The role of entanglement in crystallization and melting of cyclic poly(ε-caprolactone)s

Abstract

The entanglement of cyclic polymers is an open issue. Cyclic poly(ε-caprolactone)s (PCLs) with a number-average molar mass (M_n) ranging from 8 to 37 kg mol⁻¹ were synthesized using a protocol without linear precursors to avoid the influence of linear contaminants. The crystallization and melting behaviors of the synthesized unconcatenated and unknotted cyclic PCLs were investigated by DSC, POM and X-ray. The DSC and POM characterized crystallization behaviors of the cyclic PCLs showed that the half-time of crystallization and spherulite growth rate related to the molecular weights. The rheological results showed that the critical molecular weight of cyclic PCLs is 11 kg mol⁻¹, which is about two times that of the linear PCLs.
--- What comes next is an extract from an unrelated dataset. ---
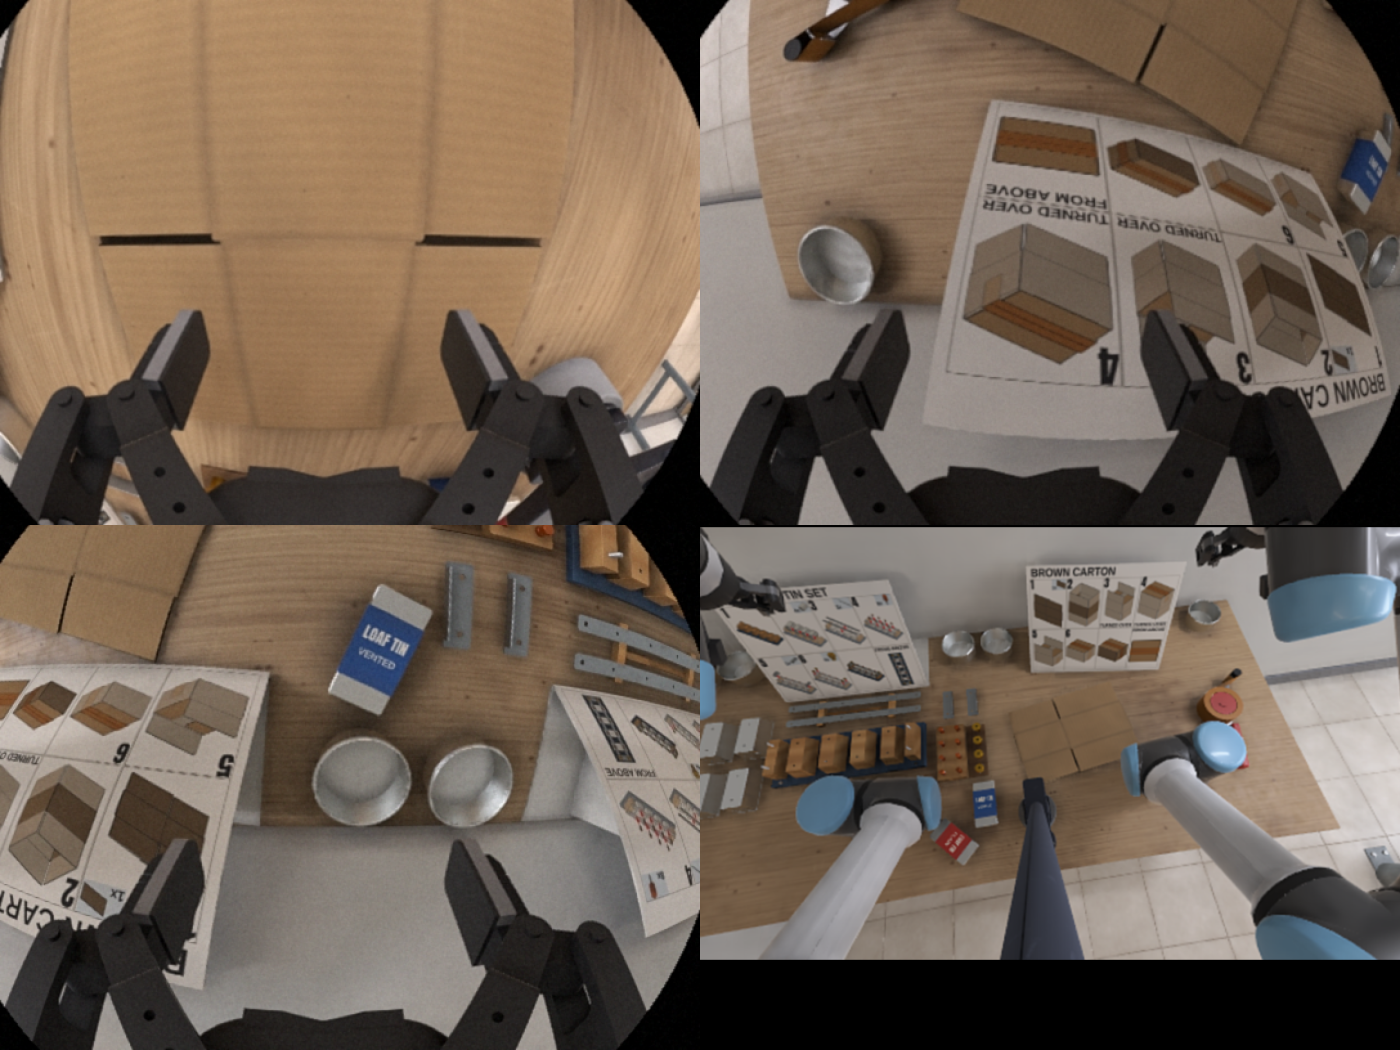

The coupling effect of ring topology and entanglement leads to the maximum crystallization rate and minimum lamellar thickness at the medium molecular weight. In situ simultaneous SAXS/WAXS probe in heating was performed on the samples after isothermal crystallization, and the results indicated that the ring topology did not change the crystal of PCL, but the evolution of nano-scale crystalline structure is different from that of the linear PCLs. The evolution of metastable crystalline structure of cyclic PCLs is discussed based on the SAXS results, and the entanglements were found to reduce the rate of structural evolution.